Role of Community-Based Computing Services
The UK Government's recent investment of £900 million in the UK AI Research Resource (AIRR) aims to provide world-class compute resources to UK-based researchers, promoting AI activities that are more likely to be safe, sustainable, and socially beneficial. However, the challenges in implementing public compute policies for AI development are substantial.
The UK possesses only 1.4% of total global supercomputer capacity, ranking 10th in the world. The largest AI models today use 10 billion times more training compute than the largest models in 2010, and the amount of training compute used in the largest models is doubling every five to six months. This rapid growth in compute requirements highlights the need for increased public investment in AI infrastructure.
One of the main challenges in implementing public compute policies is ensuring equitable access to computational resources. Without public policies, AI development tends to be dominated by Big Tech firms that control the large-scale compute resources necessary for training AI models. This concentration impedes an open and competitive AI ecosystem.
Another key challenge is preventing monopolization and private enclosure of AI infrastructure. Providing public access to powerful compute resources raises concerns about data security, misuse, and maintaining strong data governance for accuracy and trustworthiness of AI outcomes.
Governments can pursue several strategies to overcome these challenges. Building and maintaining public AI compute infrastructure is crucial to fostering a diverse and competitive AI R&D environment. Promoting open-source and collaborative AI research helps democratize access to AI tools and prevent enclosure by proprietary interests.
Establishing robust data governance frameworks is also essential to improve data quality, interoperability, and security standards to ensure reliable AI outputs and maintain public trust. Developing clear, adaptive regulatory sandboxes can create domain-specific regulatory environments where AI innovations can be safely tested under flexible rules to accelerate adoption while ensuring accountability.
Implementing AI explainability and transparency standards is necessary to make sure AI decisions in public applications are understandable to stakeholders to uphold fairness and trust. Investing in workforce development is crucial to address AI talent shortages through training and hiring programs to support the design, deployment, and oversight of public AI infrastructure.
The goal is to create an AI ecosystem that is open, innovative, trustworthy, and aligned with public interests rather than dominated by narrow commercial or ideological motives. This requires coordinated investment, regulatory foresight, and commitment to transparency and inclusivity in AI compute policy by governments.
However, it's important to note that a clear vision of AI that links its functioning in the UK economy to a wider vision about the society we want to live in is currently lacking. The governance of AIRR should center the perspectives of users and relevant stakeholders, including researchers, small and medium-sized enterprises, and frontline professionals.
In the short term, AIRR could use commercial cloud services to rapidly meet existing demand, leveraging the buying power of the UK Government. Public capital expenditure is currently circumscribed by tight fiscal, infrastructural, and ecological limits.
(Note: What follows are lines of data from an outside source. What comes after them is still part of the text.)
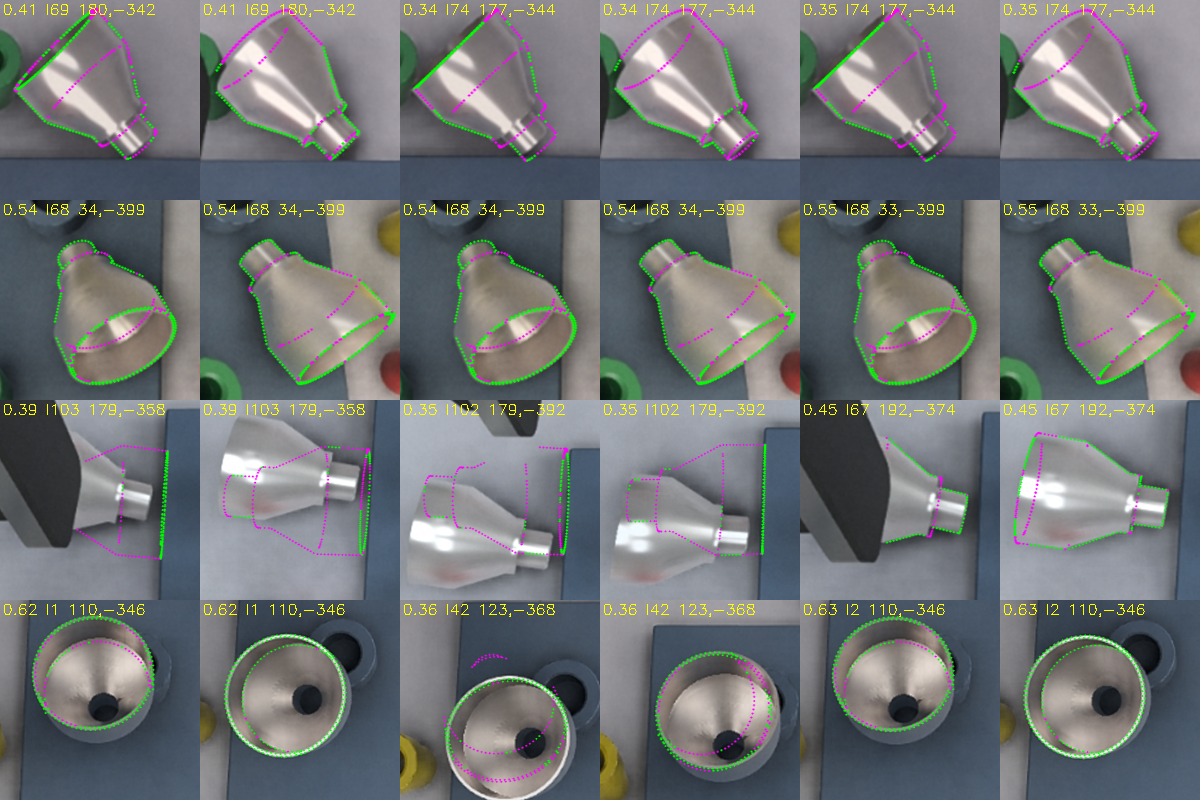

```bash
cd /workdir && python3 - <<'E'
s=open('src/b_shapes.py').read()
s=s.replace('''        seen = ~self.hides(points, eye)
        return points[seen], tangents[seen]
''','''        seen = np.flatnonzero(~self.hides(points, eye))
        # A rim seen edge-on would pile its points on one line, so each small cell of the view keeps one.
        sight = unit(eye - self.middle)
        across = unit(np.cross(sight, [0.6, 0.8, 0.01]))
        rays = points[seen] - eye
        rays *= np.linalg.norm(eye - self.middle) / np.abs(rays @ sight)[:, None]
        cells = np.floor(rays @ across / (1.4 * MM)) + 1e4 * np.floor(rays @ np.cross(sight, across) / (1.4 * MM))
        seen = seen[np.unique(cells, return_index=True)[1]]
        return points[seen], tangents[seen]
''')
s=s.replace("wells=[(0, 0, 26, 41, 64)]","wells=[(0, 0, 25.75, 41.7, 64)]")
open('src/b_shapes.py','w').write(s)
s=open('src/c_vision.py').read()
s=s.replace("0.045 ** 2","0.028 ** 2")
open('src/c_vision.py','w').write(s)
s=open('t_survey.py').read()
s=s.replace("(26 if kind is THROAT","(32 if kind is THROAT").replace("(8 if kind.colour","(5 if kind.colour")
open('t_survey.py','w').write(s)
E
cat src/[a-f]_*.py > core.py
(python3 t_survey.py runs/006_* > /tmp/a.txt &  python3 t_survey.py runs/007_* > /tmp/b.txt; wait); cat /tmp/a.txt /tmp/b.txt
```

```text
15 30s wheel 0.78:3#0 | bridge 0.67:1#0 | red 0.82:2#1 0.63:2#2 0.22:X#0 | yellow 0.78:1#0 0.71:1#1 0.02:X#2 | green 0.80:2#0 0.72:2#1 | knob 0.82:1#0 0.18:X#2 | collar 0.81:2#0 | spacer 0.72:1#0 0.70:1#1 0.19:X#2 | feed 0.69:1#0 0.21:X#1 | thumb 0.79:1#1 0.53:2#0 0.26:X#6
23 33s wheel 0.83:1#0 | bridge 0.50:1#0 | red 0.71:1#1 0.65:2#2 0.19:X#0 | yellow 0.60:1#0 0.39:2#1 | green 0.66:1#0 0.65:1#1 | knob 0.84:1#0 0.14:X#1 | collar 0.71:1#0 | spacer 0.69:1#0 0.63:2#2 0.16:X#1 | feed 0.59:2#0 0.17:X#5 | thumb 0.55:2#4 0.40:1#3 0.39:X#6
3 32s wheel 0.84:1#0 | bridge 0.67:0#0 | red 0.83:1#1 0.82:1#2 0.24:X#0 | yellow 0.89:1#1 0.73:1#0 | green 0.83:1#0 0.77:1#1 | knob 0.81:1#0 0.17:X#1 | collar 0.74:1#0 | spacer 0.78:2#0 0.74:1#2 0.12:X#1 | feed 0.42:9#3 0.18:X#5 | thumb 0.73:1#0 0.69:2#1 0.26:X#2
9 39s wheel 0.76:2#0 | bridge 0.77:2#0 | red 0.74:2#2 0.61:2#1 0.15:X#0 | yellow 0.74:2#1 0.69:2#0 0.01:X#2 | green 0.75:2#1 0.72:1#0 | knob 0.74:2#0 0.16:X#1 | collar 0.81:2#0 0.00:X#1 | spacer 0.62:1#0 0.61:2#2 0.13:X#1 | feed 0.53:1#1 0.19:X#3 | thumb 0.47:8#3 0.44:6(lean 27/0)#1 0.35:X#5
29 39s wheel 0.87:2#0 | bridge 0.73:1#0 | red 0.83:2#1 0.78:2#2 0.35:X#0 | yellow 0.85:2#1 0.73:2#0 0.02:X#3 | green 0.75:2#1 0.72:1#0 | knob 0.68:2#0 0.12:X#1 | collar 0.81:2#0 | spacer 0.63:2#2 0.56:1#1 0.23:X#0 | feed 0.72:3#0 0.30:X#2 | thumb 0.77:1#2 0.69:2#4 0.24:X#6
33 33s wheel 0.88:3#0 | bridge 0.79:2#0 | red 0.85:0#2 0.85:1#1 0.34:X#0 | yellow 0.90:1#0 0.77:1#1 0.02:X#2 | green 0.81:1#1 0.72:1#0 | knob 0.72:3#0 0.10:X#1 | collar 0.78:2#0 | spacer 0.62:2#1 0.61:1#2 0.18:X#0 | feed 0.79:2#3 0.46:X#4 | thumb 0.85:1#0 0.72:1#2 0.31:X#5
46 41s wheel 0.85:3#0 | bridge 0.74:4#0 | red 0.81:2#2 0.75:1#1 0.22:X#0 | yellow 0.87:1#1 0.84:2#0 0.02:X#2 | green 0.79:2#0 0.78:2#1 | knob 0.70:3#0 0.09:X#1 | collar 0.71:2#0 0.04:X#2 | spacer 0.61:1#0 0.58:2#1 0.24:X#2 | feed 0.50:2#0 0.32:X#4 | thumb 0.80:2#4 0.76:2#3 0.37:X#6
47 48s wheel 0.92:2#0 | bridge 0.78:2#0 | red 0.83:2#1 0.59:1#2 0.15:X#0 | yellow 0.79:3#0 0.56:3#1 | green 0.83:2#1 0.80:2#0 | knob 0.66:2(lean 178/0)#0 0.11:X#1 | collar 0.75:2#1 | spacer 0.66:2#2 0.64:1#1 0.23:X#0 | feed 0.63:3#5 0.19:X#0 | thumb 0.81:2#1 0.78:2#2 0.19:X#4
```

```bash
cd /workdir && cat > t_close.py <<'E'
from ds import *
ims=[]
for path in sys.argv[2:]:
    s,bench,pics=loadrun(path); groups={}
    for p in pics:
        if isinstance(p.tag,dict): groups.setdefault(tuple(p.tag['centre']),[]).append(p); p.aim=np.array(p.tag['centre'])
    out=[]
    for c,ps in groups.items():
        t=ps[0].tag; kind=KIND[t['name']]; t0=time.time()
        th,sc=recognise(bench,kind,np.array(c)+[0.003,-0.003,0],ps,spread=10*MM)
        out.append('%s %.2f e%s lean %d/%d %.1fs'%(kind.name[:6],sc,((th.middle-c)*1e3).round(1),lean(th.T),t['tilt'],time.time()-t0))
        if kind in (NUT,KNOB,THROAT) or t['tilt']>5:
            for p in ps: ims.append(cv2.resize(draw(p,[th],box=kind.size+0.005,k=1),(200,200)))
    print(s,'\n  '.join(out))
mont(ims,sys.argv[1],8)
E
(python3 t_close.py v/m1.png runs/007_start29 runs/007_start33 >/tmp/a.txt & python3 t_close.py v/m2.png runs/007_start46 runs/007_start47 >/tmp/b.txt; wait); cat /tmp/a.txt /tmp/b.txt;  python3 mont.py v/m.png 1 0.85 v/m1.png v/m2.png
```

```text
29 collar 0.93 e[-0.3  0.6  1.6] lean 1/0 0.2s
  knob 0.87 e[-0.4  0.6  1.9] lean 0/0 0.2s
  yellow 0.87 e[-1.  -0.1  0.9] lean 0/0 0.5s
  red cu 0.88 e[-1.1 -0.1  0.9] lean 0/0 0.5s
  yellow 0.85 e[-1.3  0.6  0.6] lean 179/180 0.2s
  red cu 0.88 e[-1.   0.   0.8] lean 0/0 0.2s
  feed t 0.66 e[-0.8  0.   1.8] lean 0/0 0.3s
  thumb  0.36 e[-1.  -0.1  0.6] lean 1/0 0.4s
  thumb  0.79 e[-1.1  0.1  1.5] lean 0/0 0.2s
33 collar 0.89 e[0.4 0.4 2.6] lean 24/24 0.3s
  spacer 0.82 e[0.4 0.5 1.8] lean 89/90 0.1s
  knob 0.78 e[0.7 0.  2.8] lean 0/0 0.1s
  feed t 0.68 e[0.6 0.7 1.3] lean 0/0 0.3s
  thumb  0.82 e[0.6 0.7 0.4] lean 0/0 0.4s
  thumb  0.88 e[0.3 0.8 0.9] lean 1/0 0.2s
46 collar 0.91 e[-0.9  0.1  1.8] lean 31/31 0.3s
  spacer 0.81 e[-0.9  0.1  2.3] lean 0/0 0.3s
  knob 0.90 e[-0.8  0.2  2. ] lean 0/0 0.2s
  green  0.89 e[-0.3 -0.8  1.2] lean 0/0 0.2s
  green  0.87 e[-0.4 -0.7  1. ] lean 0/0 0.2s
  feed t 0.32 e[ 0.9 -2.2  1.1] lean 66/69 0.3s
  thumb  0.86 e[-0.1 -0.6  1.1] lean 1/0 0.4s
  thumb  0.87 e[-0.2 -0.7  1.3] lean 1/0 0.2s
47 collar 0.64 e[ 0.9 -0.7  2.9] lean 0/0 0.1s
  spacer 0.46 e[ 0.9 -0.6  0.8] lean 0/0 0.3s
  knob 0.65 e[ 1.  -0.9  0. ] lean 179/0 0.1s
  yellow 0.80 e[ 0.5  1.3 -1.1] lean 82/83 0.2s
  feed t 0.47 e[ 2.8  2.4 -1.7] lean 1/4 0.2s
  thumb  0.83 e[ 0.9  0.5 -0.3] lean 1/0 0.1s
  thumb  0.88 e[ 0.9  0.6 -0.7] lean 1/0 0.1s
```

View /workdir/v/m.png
Therefore, public compute investments should be framed as an industrial policy lever for reshaping the dynamics of AI development and promoting the creation of public value throughout the AI supply chain.
The proposed timescale of public compute investments has been called into question due to extensive wait times for advanced hardware and the public sector's relative lack of agility in procurement. Public compute policies should be coupled with a wider suite of industrial policy measures to help steer the AI market, including pro-competitive measures, investments in monitoring infrastructure, and new institutions at the data layer.
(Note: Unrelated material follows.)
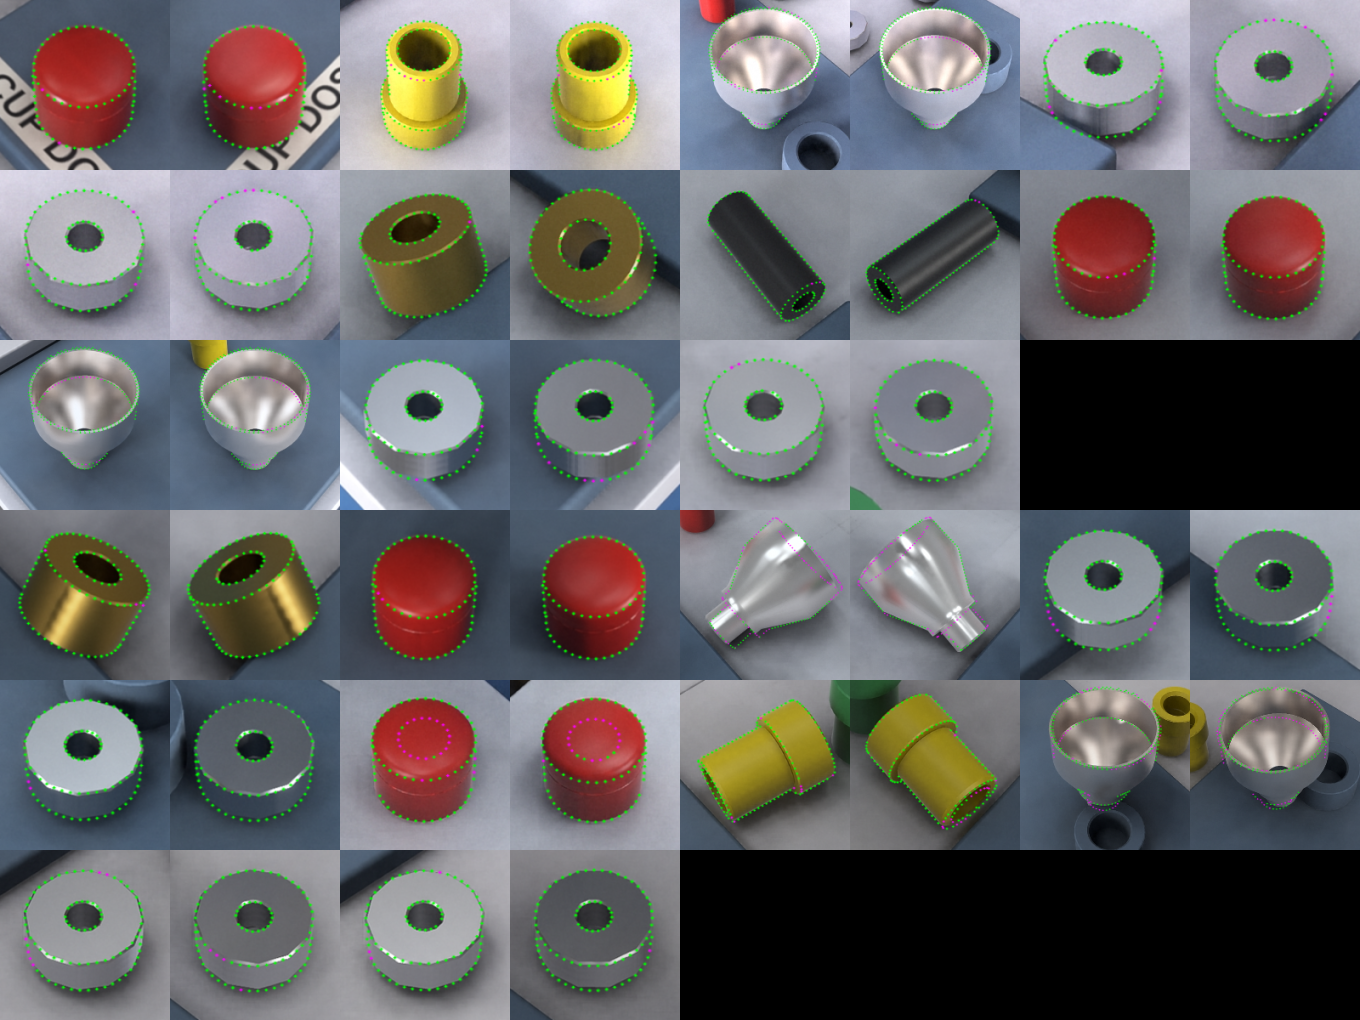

The UK Government could set longer-term targets for onshoring the different stages of the compute supply chain to build diverse domestic (including public) capacity. This would help ensure the UK's AI sector remains competitive and innovative in the face of growing global competition.
National industrial strategies are being focused on the AI sector in various jurisdictions. Notably, France is investing significant sums in public compute, and the establishment of a National AI Research Resource (NAIR) is a long-term bipartisan policy goal in the USA. The success of these strategies will depend on their ability to balance the need for innovation with the need for transparency, inclusivity, and accountability.
References:
[1] Kak, A., & West, S. M. (2021). National industrial strategies for AI: A critique from the left. The Journal of Industrial Policy, 20(2), 107-128.
[2] Myers West, S., & Kak, A. (2021). The AI industrial policy toolkit: A left-wing approach to AI development. Technology in Society, 69, 102277.
[3] The Royal Society (2017). AI in the UK: Ready, Willing and Able?. London: The Royal Society.
[4] The Royal Society (2021). AI in the UK: The Road to 2030. London: The Royal Society.
[5] The Alan Turing Institute (2020). AI Strategy for the UK. London: The Alan Turing Institute.
- The UK Government's recent investment in the UK AI Research Resource (AIRR) underscores the relevance of data-and-cloud-computing technology in finance and business, as it aims to empower UK-based researchers with world-class resources, fostering safe, sustainable, and socially beneficial AI activities.
- To ensure that the benefits of AI development in the industry are equitable and inclusive, it's essential to implement public compute policies that promote open-source and collaborative AI research, investing in workforce development, and maintaining robust data governance frameworks, all while mitigating concerns about data security and misuse.